10/10
Wonderful Look Backwards to a Terrifying Time
9 December 2012
Warning: Spoilers
First of all, this review might not need a spoiler warning, being a documentary, and most people are pretty well up on the facts of the case. But since this is my 1st review, I thought I'd play it on the safe side (in that regard anyway.) The Film begins in 1987, the 6th year of the AIDS Crisis. It opens at the East Coast Ground Zero, New York City's Greenwich Village. It is the story of ACTUP, The AIDS Coalition To Uleash Power, a group of mostly young people determined to make the medical system responsive to people who are simply running out of time, who are dying, many in their early 20's. In addition to seeking treatments for this incurable (and in 1987, nearly 100% fatal) disease, they are through confrontational, non-violent tactics challenging the internalized Homophobia in the Medical System, Police Departmemnts, Our Governments, and more-much more. People today have a hard time believing that hospitals would turn away the dying, or that ambulances would refuse to transport patients with AIDS, but it is TRUE. Now that I've covered some of the story, I can tell you that this is one of the finest stories of human courage I have ever seen. The specter of young men and women falling victim in the prime of their lives, combined with the inaction and almost blasé attitudes of our own government is something to behold. The film at some places focuses on 4 or 5 main characters in the ACTUP group-as the story unfolds we watch some soldier on and some die.
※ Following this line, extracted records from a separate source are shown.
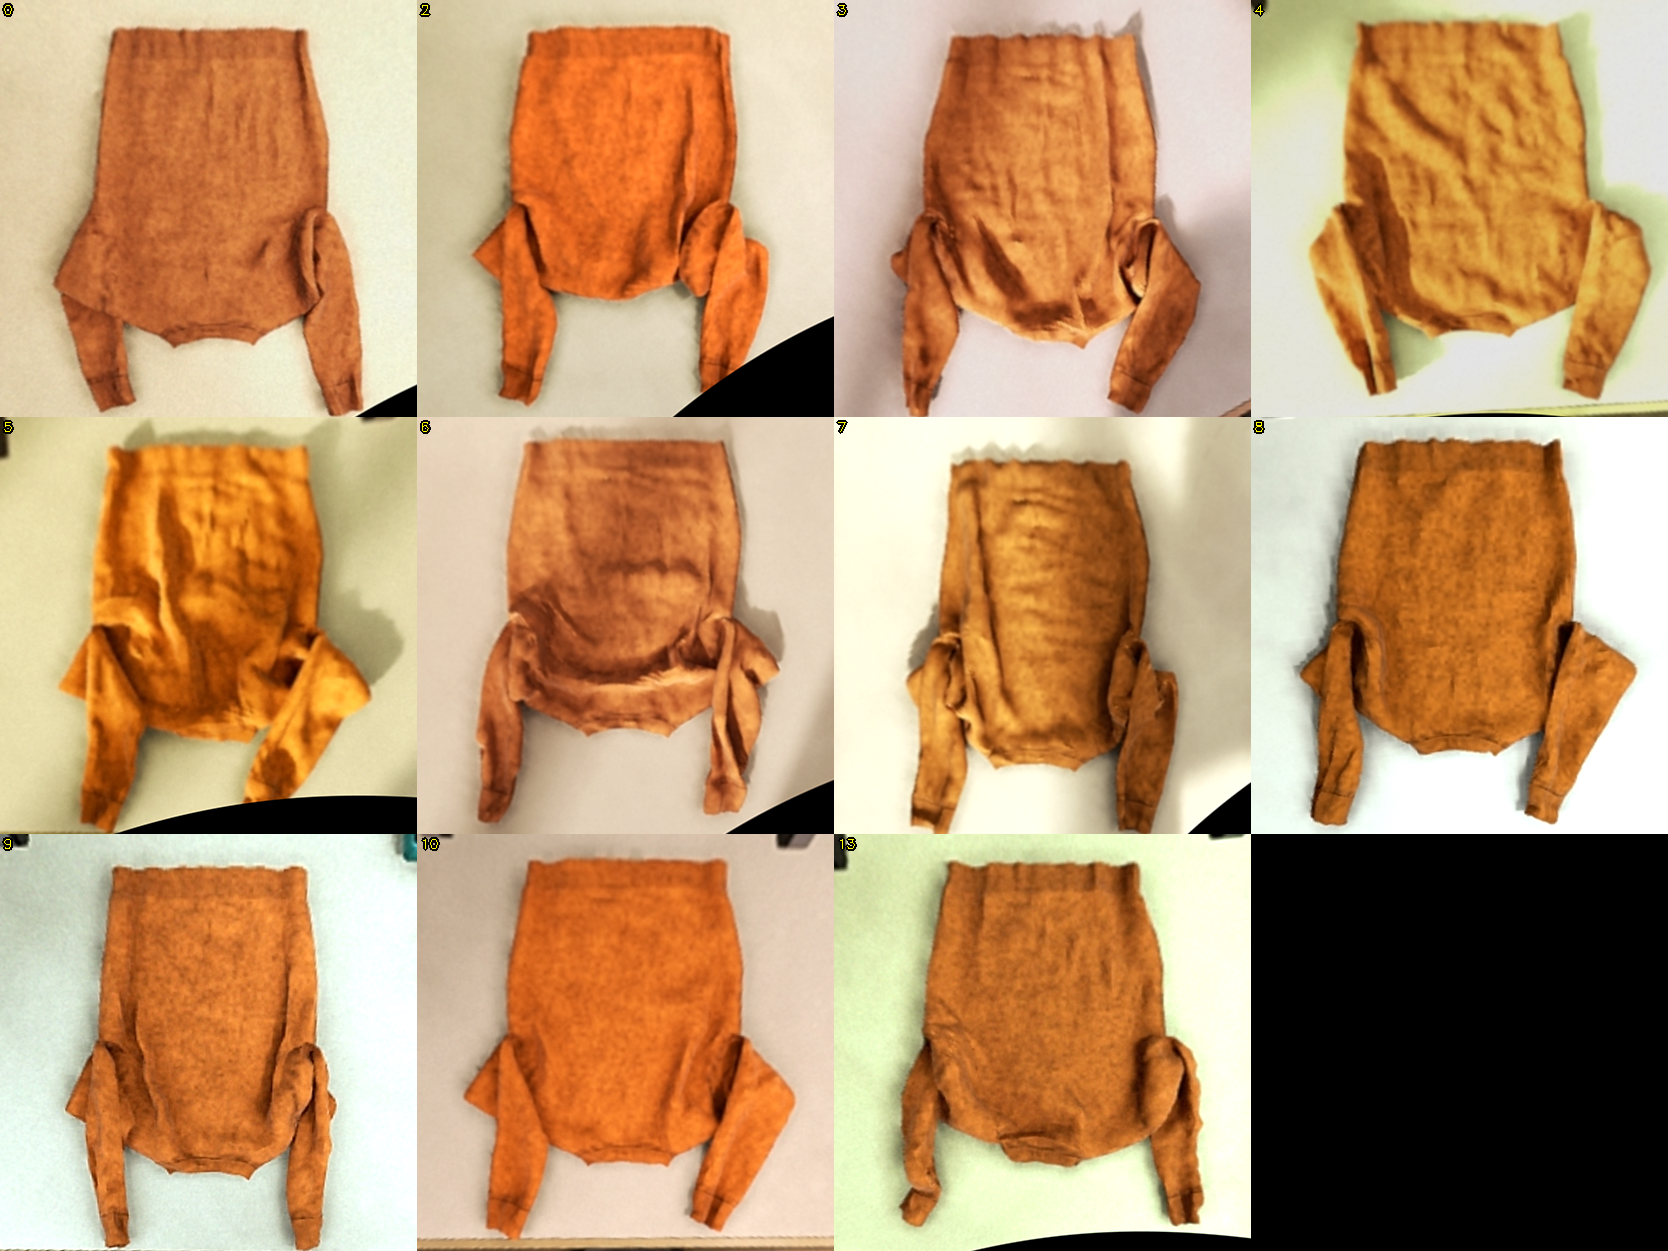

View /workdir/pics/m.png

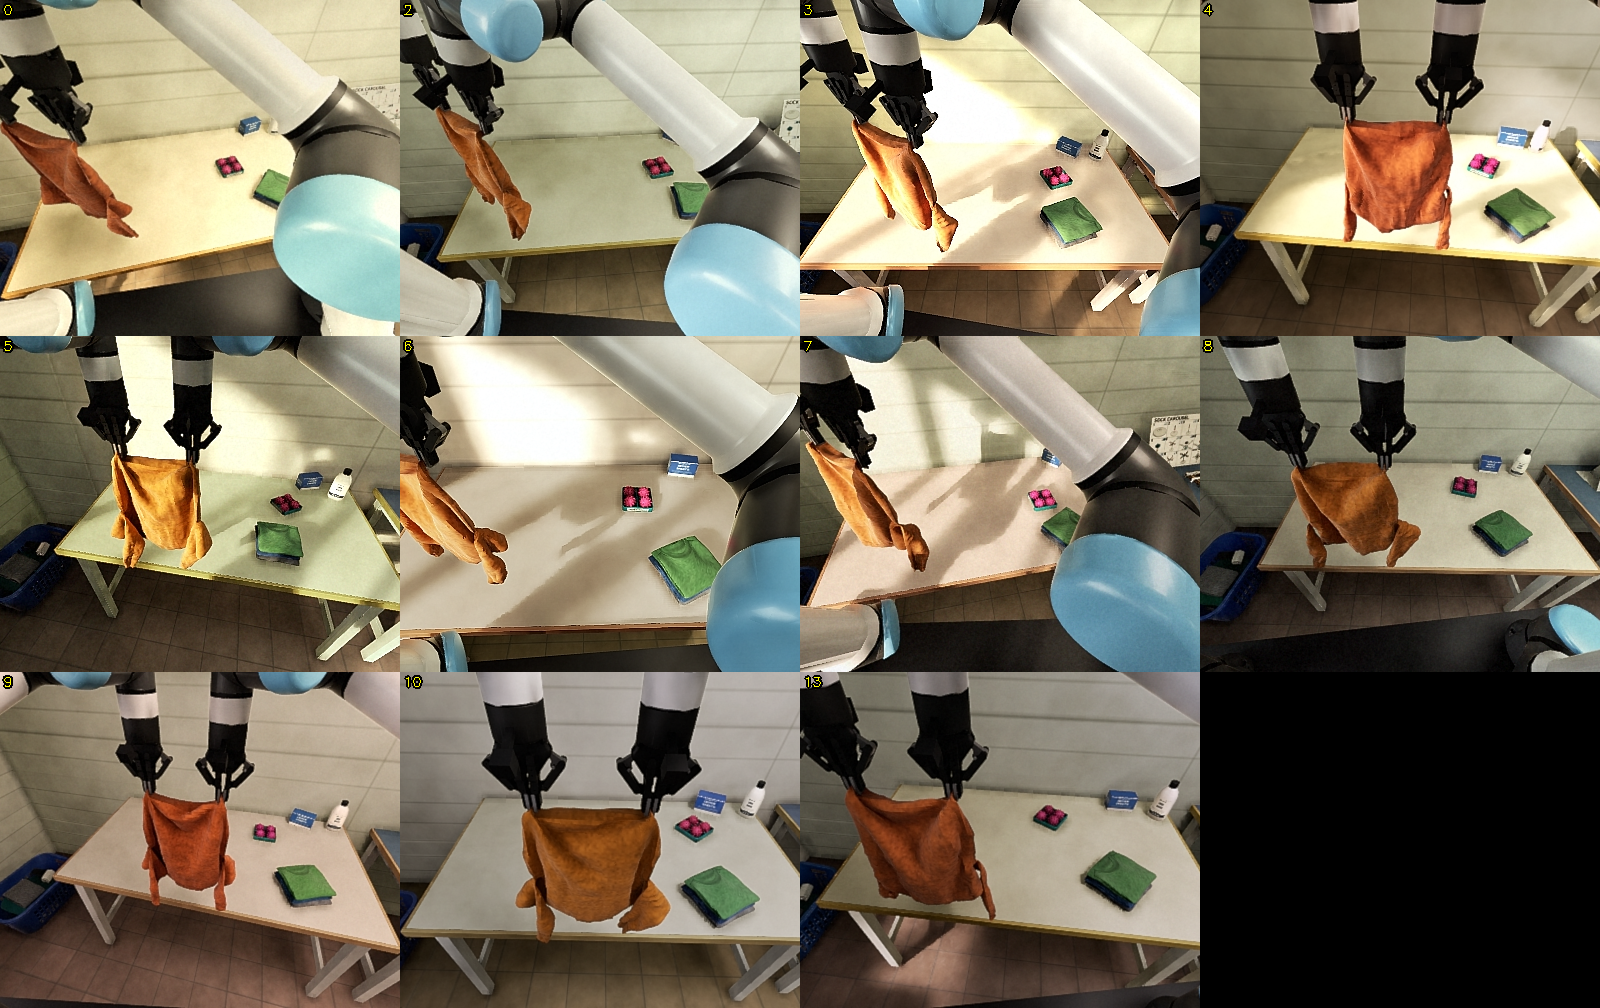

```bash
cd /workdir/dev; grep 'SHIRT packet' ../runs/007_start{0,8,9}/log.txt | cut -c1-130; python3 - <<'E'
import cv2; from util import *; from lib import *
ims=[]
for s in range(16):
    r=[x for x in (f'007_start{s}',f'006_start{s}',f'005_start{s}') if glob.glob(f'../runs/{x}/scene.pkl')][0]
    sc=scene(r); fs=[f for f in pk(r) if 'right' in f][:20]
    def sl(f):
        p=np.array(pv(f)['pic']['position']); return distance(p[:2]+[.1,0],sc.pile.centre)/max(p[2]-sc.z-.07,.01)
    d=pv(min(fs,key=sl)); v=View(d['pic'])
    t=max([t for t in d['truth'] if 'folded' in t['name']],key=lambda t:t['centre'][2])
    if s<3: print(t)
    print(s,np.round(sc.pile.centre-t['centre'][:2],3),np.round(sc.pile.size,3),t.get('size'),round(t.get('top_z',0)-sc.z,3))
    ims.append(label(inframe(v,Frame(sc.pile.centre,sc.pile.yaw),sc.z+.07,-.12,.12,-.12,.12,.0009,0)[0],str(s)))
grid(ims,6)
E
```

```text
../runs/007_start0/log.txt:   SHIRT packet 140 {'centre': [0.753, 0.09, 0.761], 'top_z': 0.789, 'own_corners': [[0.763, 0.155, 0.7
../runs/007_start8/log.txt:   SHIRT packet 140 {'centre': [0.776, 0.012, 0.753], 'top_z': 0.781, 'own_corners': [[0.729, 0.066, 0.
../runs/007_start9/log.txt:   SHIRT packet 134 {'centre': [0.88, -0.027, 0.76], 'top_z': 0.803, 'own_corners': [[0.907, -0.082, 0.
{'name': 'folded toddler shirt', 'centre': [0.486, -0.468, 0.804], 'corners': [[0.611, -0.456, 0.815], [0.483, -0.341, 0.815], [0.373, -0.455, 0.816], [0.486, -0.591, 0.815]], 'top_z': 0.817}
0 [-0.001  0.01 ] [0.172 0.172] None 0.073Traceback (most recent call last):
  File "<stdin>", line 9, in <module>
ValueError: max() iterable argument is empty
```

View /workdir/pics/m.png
Myself, I came to love every one of them, and some knew at the start what they were doing was for future generations; they knew it was too late for them. Part of me still screams 25 years later; These people put their lives on the line, got involved with drug protocols early on, risked repeated arrest and police beatings (notice the latex gloves on the police).The style is mostly cinema verite; the editing is superb; and remember ACTUP did all this - without the internet, no cell phones, not even a fax machine. It is amazing what human beings can do when motivated. And in this case, it was either mobilize, inform, demand humanity, or just lay down and die. See This Film! It is essential viewing for an era that must NEVER be forgotten.